Karine Brassard, directrice générale de la fondation, a reçu le chèque de 25 000 $ des mains des aventuriers Richard Morin, Charles Cantin, Dominic Bouchard et Julien Boulianne.

L'aventure a permis d'amasser 25 000 $

Les avocats Charles Cantin, Dominic Bouchard, Julien Boulianne et leur ami Richard Morin remettent un chèque de 25 000 $ à la Fondation pour l'enfance et la jeunesse à la suite de leur ascension du plus haut sommet de l'Afrique.
De retour depuis un peu plus d'un mois de leur aventure sur le Kilimandjaro, le quatuor a remis le chèque officiel à l'organisation, jeudi, lors d'une rencontre à l'usine de La Voie Maltée de Chicoutimi.
Au départ, les grimpeurs avaient fixé à 10 000 $ la somme à amasser dans le cadre de leur périple « Au sommet pour la jeunesse 2017 ». 
« Nous avions effectivement fixé l'objectif à 10 000 $, mais nous avons rapidement revu le montant en raison des montants que nous recevions. Nous avons parlé de 15 000 $. À notre arrivée au sommet du Kilimandjaro, il nous manquait 1000 $ pour y parvenir et nous l'avons obtenu », note Me Julien Boulianne.
Et depuis le retour du quatuor, la cagnotte a augmenté d'un autre 10 000 $. Les dons ont afflué auprès de l'organisme.
« Je trouve ça beau ce que nous avons fait. C'est un symbole de monter le Kilimandjaro, mais le vrai objectif est d'aider les jeunes à atteindre le sommet de leur rêve. »
« Les gens ont embarqué dans cette aventure. Les dons démontrent un message d'amour envers la jeunesse et la région. L'avenir de demain, ce sont nos jeunes. Ils savent que des gens pensent à eux. C'est très beau », a raconté Me Boulianne.
La Fondation pour l'enfance et la jeunesse vise à promouvoir et développer les intérêts des jeunes de 0 à 18 ans et de soutenir les projets au bénéfice des jeunes du Centre de protection de l'enfance et de la jeunesse du Saguenay-Lac-Saint-Jean afin de les aider à reprendre pied.
« Il s'agit d'une aide vraiment importante, en ce sens qu'elle n'entraîne aucune dépense. Ce sont 25 000 $ nets dans notre fondation et pour l'aide aux jeunes. Cet argent va nous permettre de les aider lorsqu'ils quittent les ressources à l'âge adulte », indique Karine Brassard, directrice générale de la fondation.
Un défi à relever
L'expérience a été enrichissante pour tout le monde. 
Richard Morin a vécu une expérience fantastique.
« Ce fut un défi personnel à relever et ça nous a permis d'amasser de l'argent pour la fondation. Durant l'ascension, tout le monde a connu une petite baisse. Dans mon cas, je n'arrivais pas à dormir et j'y laissais beaucoup d'énergie. J'ai dû prendre deux pilules pour finalement dormir. Et au moment de l'ascension, tout s'est bien déroulé », de noter M. Morin.
Dominic Bouchard n'en était pas à sa première ascension, mais jamais à une telle altitude.
« On ne sait jamais comment le corps va réagir. Pour chaque 1000 mètres de plus, le corps pourrait avoir une réaction différente. »
« Ç'a valu vraiment la peine de le faire pour la fondation. Nous aurions grimpé le Kilimandjaro d'une façon ou d'une autre. Mais avec la fondation, on s'est aperçu que ç'a pris une ampleur démesurée. Plus le projet avançait et que l'ascension commençait, plus les dons entraient. Il y a eu un gros impact par les médias traditionnels, les médias sociaux, par Rocket média, qui ont donné une visibilité immense au projet », ajoute Me Bouchard.

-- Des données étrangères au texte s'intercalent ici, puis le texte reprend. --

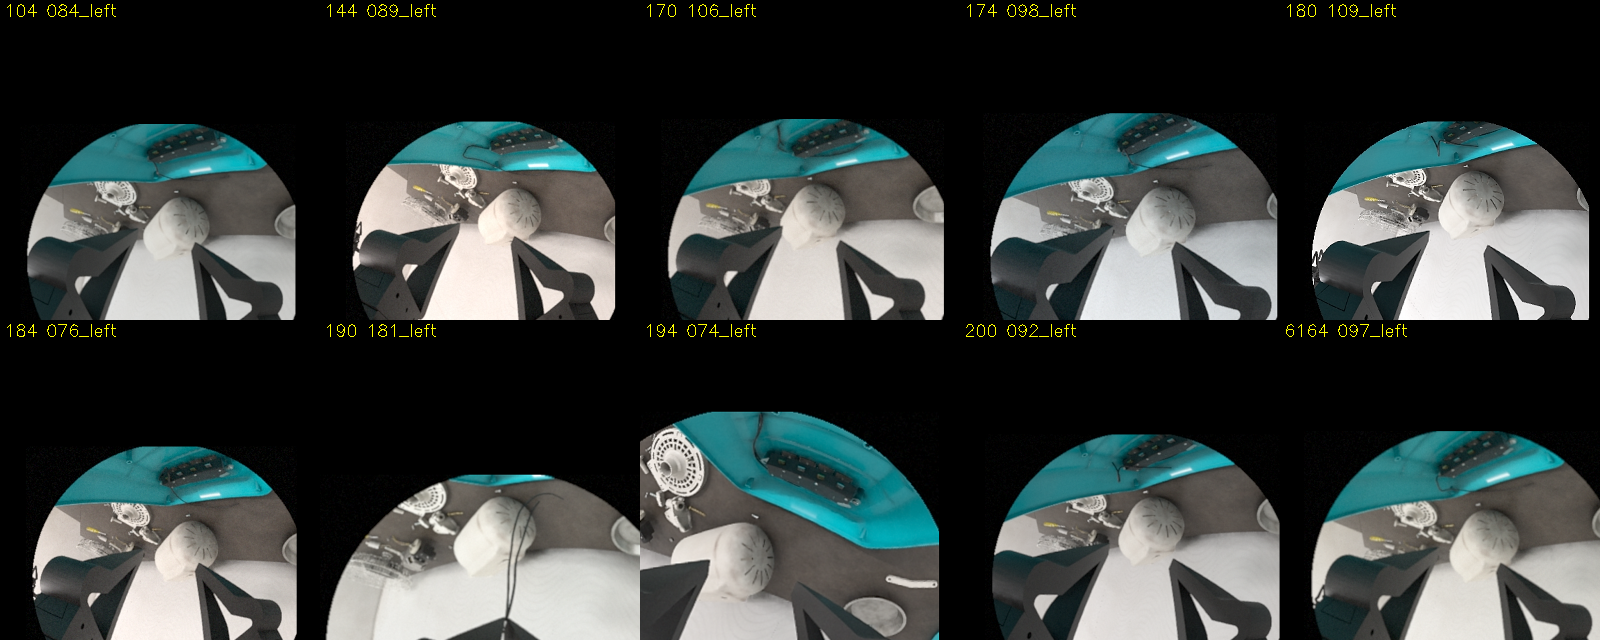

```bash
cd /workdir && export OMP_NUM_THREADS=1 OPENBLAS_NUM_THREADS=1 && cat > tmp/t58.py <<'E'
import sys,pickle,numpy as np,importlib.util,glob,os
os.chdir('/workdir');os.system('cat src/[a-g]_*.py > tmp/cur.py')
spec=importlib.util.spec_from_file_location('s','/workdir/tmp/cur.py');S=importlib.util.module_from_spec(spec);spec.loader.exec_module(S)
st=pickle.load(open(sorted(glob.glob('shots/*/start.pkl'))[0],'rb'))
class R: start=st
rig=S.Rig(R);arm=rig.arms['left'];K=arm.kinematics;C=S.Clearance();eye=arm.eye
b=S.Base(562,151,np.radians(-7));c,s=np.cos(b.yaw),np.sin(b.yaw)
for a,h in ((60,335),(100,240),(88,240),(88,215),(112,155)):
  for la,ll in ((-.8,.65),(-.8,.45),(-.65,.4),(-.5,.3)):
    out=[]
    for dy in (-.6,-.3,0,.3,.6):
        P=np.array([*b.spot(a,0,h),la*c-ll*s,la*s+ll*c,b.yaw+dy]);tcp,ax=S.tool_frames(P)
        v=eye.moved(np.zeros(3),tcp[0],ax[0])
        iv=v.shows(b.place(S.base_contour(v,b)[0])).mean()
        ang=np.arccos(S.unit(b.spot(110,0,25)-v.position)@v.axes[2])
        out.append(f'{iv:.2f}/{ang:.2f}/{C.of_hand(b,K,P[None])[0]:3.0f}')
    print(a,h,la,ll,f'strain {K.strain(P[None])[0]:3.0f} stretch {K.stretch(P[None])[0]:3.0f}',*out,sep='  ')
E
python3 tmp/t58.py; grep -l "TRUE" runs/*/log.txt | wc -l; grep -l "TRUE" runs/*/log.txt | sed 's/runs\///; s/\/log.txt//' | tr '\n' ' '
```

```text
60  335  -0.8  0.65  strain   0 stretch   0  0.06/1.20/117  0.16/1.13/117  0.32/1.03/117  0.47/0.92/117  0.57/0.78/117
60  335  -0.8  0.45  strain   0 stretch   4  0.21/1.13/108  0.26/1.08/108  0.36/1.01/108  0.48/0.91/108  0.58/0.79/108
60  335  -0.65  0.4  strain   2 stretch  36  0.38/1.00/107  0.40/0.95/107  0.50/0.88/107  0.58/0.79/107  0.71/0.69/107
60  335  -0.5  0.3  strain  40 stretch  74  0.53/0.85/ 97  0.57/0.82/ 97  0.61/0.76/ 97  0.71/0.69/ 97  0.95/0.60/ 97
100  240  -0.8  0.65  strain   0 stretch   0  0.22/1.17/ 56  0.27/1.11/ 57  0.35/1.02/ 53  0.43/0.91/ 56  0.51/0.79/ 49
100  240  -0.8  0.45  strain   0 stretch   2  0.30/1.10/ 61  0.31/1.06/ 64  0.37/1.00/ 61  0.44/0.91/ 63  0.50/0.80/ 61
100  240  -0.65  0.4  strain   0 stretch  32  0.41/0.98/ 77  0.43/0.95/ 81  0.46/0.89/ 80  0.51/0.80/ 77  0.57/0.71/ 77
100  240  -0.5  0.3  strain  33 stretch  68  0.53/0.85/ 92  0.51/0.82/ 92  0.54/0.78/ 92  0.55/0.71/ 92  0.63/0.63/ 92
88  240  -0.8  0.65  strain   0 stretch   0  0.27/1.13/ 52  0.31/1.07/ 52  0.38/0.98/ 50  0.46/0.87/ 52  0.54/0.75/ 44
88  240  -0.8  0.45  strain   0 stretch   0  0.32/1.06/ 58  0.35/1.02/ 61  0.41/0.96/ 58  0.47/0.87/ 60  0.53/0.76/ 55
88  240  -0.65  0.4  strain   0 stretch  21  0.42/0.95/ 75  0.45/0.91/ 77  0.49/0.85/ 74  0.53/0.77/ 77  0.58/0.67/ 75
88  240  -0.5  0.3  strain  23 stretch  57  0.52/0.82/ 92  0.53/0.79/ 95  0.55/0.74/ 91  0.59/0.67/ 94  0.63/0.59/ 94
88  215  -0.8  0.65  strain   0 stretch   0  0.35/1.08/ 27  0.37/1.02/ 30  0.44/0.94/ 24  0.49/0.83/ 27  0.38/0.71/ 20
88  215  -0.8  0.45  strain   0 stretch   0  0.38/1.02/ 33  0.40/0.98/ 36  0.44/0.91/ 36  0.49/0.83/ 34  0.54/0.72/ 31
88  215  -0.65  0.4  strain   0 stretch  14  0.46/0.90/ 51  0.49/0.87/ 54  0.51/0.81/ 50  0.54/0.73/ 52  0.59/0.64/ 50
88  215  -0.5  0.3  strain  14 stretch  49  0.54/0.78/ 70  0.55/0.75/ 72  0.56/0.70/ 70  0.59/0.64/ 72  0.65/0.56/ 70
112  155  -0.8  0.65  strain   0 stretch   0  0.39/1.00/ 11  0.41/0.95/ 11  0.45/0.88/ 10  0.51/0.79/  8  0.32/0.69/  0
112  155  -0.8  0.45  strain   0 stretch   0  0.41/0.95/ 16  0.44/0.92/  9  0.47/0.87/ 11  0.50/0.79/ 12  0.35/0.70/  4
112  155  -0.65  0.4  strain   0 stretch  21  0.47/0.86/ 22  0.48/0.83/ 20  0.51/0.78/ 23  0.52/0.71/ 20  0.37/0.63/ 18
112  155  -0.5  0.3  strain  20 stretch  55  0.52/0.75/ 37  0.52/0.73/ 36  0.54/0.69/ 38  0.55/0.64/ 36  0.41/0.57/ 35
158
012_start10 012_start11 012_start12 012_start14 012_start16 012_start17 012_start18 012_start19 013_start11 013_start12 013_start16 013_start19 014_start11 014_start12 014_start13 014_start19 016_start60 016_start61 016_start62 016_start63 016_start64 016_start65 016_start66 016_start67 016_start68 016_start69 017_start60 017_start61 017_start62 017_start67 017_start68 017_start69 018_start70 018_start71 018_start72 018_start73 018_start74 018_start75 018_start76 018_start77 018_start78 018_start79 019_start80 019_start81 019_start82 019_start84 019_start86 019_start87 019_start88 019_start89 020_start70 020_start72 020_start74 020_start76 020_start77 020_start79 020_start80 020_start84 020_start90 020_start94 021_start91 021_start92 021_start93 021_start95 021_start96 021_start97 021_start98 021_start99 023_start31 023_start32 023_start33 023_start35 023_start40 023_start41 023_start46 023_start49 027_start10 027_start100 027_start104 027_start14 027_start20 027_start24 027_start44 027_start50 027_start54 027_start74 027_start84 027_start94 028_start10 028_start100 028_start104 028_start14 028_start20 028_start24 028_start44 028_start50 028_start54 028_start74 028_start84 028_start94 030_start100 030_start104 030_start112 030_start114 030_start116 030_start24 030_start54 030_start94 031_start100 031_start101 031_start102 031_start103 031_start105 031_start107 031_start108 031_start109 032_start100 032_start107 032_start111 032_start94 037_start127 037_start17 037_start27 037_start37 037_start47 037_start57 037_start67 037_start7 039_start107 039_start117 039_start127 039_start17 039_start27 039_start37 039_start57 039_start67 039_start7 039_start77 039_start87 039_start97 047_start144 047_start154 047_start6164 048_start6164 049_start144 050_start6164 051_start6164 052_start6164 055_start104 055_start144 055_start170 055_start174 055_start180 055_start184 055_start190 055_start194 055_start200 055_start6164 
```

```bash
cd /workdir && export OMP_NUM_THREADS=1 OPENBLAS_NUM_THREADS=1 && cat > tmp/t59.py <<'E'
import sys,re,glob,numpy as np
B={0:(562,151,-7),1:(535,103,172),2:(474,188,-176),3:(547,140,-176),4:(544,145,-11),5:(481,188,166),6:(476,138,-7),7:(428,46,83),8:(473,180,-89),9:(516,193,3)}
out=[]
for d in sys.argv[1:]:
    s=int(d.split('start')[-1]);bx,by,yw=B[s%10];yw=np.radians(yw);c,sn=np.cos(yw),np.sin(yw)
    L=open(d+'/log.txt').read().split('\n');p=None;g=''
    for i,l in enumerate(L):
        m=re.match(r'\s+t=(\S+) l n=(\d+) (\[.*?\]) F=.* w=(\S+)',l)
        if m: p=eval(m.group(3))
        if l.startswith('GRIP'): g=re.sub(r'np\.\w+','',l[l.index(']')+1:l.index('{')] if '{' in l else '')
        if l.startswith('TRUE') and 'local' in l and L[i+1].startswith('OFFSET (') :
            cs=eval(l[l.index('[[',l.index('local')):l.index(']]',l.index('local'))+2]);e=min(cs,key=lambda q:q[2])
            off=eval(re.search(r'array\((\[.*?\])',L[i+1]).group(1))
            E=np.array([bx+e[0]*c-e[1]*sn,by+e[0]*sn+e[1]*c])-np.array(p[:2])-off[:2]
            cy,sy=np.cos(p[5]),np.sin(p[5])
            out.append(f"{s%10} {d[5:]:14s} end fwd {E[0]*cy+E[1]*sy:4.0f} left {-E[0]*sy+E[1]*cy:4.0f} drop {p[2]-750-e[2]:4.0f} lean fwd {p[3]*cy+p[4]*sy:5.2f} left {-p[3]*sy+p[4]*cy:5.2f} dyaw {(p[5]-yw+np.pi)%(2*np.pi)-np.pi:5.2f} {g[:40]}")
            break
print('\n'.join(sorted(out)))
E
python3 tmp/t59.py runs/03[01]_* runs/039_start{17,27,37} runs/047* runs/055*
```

Quant au vétéran du quatuor, en matière d'ascension de sommets, Charles Cantin reconnaît avoir vécu une expérience différente.
« Il y avait quelque chose qui a rendu ça particulier, notamment de le faire avec mes amis. Nous étions comme des frères et la difficulté de monter le Kilimandjaro était compensée par la dose d'amitié et de fraternité », indique-t-il.
Maintenant, le quatuor commence déjà à penser à la prochaine ascension. Elle pourrait se réaliser en 2018. Les quatre aventuriers ne veulent pas en dire plus pour le moment.
« Il y aura une deuxième édition Au sommet pour la jeunesse », ont conclu les quatre amis.